A Rabbit Dinner
That Which We Keep
There are things we keep without realizing we’ve decided to keep them.
Not objects. Not always.
Sometimes it’s the way someone ties an apron.
The way garlic hits hot oil.
The sound of a wooden spoon against a pot.
The smell of vinegar lifting through a stew.
Chiddu ca tinemu.
That which we keep.
Last week, I made rabbit stemperata.
It’s something I’ve only ever known as an Easter dish. Not because someone told me that’s when you eat it—but because that’s when he made it. My grandfather. Pop.
In my family, it wasn’t chicken. It was rabbit. Always rabbit.
And as a kid, that just made sense to me.
Easter bunny… rabbit… dinner.
No questions asked.
I remember going with him to get it.
There was one place in town—Meadow Meat—down by the river.
You didn’t just walk into a store.
You walked into a giant refrigerator.
A heavy door. Cold air rushing out.
That immediate chill that hits your face and stays in your clothes.
Inside, it felt like a world not everyone knew about.
Almost like a private club for people who really cooked.
There were peppers for roasting.
Heads of garlic.
Jars of capers.
Hot peppers soaking in vinegar.
And somewhere in there, always, a hand-written sign:
“Sicilian green olives with pit.”
Pop would always get them.
A lot of them.
Because when we got home, he’d put on his white apron and start cooking—and one of the first things he’d do was pound the olives.
Not chop. Not slice.
Pound.
I didn’t know why at the time. I just knew it mattered.
And I knew I had to watch.
Even as a kid, there was this quiet feeling:
Pay attention. This is important.
No one said it out loud.
But I understood it.
At school, it was different.
I’d talk about what we ate at home—excited, proud.
Rabbit stew. Vinegar. Olives.
And it was always the same reaction:
“Ew.”
“Wait… rabbit??”
Laughter.
And I remember thinking—
How could something that feels this good, this full, be something to laugh at?
I didn’t have the language for it then, but I get it now:
Not everything meaningful translates.
Some things are meant to be experienced, not explained.
Last week, my brother and I went back.
Same place. Same building. Same door.
Meadow Meat
Nothing had changed.
It was still full of people who knew exactly why they were there.
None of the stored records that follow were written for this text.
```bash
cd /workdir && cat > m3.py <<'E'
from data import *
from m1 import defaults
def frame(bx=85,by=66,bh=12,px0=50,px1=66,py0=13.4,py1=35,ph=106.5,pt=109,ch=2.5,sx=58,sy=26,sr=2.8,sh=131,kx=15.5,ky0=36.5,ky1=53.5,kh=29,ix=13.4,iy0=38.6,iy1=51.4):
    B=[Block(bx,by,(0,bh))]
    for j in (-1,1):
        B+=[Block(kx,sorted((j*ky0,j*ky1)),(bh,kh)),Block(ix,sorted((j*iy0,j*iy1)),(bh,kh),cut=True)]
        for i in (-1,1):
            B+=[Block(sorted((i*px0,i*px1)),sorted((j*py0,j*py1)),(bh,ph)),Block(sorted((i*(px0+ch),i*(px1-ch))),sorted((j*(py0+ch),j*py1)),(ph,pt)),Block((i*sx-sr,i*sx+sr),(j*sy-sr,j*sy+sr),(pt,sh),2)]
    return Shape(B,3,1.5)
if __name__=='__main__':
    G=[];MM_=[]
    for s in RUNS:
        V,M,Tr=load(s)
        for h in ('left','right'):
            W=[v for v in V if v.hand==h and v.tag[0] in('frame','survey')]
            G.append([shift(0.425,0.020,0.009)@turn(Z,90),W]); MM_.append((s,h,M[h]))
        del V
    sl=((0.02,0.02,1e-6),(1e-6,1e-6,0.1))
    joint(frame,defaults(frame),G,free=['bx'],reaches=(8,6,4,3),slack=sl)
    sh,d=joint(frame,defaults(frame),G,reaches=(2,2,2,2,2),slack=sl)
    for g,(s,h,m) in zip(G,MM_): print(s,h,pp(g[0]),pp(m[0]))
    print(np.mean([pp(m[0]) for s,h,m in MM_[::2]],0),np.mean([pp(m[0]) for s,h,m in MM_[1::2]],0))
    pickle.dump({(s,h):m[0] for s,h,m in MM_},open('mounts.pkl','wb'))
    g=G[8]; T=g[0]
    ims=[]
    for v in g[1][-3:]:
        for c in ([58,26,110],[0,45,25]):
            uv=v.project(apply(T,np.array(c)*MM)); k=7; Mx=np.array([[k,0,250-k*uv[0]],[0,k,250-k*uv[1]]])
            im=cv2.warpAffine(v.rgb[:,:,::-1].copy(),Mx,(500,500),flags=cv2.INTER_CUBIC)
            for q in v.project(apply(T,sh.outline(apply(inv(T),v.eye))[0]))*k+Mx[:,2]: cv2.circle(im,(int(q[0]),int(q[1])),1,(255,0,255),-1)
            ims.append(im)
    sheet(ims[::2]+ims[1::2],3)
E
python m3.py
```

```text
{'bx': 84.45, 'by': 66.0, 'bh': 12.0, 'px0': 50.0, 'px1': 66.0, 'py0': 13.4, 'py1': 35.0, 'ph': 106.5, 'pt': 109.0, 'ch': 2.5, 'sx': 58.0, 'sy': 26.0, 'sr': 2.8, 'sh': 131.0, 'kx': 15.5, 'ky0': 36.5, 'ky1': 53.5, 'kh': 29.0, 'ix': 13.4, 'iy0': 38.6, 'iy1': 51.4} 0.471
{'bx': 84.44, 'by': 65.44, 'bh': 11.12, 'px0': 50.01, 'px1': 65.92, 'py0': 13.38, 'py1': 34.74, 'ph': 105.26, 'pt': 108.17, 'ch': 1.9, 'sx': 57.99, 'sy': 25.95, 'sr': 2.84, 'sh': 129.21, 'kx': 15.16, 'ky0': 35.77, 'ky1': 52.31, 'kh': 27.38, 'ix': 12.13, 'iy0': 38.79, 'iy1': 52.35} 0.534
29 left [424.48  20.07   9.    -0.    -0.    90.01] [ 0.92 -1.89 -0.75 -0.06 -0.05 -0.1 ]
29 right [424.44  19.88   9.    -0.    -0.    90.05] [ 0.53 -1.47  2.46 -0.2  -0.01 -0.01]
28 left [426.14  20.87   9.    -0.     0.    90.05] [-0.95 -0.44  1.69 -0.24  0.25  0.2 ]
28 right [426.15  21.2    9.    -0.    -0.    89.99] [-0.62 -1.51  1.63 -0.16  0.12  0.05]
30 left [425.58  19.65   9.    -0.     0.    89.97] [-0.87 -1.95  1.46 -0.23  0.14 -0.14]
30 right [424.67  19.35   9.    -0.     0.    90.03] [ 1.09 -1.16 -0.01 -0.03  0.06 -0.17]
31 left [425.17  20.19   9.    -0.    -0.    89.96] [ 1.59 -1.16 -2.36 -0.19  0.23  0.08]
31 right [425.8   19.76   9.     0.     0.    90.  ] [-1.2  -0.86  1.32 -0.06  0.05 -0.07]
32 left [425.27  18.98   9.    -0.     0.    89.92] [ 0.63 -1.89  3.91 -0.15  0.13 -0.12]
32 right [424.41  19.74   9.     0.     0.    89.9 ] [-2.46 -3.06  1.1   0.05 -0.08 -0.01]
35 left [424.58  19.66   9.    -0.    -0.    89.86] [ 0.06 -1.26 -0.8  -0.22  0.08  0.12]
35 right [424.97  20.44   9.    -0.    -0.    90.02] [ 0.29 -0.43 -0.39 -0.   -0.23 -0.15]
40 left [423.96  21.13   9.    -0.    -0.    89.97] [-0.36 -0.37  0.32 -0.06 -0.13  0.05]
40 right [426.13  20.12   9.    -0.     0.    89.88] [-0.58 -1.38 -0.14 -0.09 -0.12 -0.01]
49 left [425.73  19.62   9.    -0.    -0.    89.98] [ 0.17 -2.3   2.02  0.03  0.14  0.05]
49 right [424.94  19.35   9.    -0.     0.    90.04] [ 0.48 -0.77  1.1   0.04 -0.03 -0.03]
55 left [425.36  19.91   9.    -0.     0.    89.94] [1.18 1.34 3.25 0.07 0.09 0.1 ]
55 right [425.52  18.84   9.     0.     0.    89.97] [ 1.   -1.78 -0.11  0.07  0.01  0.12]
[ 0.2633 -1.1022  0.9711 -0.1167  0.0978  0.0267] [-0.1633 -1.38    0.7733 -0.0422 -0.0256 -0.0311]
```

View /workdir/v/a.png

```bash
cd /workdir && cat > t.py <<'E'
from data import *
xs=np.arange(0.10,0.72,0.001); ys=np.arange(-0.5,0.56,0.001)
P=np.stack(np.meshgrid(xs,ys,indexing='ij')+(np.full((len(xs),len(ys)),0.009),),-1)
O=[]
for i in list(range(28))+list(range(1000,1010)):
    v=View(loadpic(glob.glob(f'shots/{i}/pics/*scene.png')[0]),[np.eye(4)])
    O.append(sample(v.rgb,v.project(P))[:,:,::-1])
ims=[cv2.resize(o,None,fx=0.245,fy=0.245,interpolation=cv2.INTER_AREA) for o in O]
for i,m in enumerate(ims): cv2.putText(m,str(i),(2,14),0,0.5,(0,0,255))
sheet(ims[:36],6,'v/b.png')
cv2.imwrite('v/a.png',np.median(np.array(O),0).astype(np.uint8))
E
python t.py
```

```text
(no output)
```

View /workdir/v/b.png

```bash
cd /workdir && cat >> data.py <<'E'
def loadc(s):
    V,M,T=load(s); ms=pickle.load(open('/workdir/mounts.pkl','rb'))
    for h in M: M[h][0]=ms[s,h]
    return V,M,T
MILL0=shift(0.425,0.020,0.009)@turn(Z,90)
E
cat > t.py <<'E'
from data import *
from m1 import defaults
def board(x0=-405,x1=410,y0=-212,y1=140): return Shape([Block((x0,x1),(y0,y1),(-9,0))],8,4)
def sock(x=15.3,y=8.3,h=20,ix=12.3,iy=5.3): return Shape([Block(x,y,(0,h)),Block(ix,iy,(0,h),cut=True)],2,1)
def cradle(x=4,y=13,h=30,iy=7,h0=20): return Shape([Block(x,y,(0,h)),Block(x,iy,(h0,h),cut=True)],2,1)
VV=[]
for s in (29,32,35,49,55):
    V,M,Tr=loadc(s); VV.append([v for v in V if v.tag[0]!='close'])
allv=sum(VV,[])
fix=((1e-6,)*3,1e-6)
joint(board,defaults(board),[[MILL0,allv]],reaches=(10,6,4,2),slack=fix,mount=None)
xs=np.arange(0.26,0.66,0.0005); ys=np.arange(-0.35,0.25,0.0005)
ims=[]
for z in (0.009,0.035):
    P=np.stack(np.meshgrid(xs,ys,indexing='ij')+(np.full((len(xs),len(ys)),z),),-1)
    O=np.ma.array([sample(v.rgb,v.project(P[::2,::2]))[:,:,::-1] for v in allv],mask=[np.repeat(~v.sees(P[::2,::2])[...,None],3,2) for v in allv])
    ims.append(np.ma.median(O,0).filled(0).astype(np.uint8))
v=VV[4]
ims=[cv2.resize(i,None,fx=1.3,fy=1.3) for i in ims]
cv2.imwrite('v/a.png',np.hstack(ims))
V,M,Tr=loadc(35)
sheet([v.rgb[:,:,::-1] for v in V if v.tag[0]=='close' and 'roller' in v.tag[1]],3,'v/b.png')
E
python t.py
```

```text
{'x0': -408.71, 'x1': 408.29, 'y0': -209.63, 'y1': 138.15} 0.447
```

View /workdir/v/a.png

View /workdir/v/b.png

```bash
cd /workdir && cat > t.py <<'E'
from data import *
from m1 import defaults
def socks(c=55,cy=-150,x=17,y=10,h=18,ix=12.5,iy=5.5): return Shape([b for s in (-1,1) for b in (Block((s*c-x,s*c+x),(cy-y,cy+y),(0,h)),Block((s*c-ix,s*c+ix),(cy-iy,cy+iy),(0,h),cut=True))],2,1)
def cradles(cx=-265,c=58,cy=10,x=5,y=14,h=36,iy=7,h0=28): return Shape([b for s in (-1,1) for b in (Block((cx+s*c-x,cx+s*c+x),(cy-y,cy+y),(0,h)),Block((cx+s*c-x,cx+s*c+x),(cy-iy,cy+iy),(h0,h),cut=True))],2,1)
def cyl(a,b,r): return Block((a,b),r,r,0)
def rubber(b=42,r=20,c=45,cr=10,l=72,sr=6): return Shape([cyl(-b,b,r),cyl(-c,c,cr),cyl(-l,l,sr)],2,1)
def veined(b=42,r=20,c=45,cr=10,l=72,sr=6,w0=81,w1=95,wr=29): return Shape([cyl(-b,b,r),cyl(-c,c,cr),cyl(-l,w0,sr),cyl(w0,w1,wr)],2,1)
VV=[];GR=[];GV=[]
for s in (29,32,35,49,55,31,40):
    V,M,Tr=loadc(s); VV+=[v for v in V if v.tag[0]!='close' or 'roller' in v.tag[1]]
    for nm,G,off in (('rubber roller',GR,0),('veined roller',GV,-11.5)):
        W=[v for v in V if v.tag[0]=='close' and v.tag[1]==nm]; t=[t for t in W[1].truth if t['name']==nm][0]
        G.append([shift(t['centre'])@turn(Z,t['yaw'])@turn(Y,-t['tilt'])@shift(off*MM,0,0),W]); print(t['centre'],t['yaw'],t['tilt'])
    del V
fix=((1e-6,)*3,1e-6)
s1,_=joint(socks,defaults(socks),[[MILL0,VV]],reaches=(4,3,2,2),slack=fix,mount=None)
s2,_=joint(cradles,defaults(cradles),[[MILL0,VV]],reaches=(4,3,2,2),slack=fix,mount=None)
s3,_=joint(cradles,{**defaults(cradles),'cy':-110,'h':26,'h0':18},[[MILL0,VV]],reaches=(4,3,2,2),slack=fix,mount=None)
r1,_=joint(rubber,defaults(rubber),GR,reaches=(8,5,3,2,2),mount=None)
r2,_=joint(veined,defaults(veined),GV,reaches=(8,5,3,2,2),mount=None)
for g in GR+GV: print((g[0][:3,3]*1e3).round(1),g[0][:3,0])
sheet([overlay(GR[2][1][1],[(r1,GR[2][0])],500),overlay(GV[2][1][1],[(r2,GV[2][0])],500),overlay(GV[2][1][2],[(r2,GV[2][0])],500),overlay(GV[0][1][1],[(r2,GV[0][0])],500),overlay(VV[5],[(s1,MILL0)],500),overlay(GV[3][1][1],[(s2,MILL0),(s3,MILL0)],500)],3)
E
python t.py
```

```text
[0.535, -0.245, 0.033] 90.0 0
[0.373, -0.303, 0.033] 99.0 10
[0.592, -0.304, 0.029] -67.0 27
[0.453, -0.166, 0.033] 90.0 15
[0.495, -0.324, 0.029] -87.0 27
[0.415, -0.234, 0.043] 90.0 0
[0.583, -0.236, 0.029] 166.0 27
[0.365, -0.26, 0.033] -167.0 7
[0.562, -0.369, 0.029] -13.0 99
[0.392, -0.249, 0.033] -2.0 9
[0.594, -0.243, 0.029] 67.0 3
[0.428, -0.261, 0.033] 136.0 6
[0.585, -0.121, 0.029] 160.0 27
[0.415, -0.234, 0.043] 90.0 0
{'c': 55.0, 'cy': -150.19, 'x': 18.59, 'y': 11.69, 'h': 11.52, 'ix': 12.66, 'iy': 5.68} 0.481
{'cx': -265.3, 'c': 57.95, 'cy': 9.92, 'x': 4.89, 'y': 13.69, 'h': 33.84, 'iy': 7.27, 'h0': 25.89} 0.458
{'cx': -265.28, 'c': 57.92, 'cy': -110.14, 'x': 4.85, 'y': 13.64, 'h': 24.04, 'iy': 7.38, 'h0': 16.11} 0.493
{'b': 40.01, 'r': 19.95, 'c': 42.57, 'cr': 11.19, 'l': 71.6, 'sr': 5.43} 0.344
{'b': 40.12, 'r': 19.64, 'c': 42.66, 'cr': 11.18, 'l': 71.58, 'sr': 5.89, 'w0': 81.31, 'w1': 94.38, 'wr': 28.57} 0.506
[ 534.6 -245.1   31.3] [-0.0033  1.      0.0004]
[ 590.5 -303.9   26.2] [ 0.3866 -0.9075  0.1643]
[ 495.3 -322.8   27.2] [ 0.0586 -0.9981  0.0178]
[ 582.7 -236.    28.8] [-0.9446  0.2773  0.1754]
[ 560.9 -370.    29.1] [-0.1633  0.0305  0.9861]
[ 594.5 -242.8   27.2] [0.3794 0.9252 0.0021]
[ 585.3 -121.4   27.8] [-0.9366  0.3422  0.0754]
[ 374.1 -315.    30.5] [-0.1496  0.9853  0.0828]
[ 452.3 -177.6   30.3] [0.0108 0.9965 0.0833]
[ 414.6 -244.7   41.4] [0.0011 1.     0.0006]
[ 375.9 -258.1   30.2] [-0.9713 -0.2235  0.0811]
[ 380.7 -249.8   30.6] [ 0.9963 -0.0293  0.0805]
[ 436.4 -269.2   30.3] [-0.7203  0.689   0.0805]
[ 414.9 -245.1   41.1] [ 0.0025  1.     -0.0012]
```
People looking for something just a little more special than what you find in a grocery store.
We asked for rabbit.
The butcher disappeared into the back, and that’s when I saw it again:
“Sicilian green olives with pit.”
Of course.
When he came back, he asked,
“Anything else?”
And without even thinking:
“Yeah—one pound of green olives.”
He smiled.
“Ah… stemperata?”
Yes.
Exactly that.
There’s something about returning to a place like that—
not as a kid being brought along,
but as someone choosing to go back.
Choosing to continue it.
It stops being memory and becomes action.
This is what Chiddu ca tinemu is about.
Not just what we keep—but what we carry forward.
The recipes.
The rituals.
The small, specific ways of doing things that don’t exist anywhere else.
The things that might not make sense to everyone—
but mean everything to you.
This is the beginning of The Collection.
The pieces, the garments, the objects, the images—
they all come from this place.
From memory.
From inheritance.
From moments like standing in a cold room, watching someone you love prepare something with care.
Over the next few weeks, I’ll be sharing more of what I’ve kept.
Objects from my grandparents’ home.
Fragments. Textures.
Pieces of the collection.
All of it leading toward the full lookbook for
Collection 1: Chiddu ca tinemu.
Because at the end of the day,
this is what we really pass down:
Not things.
But ways of living.
This is Chiddu ca tinemu…
that which we keep, so we can one day give it away.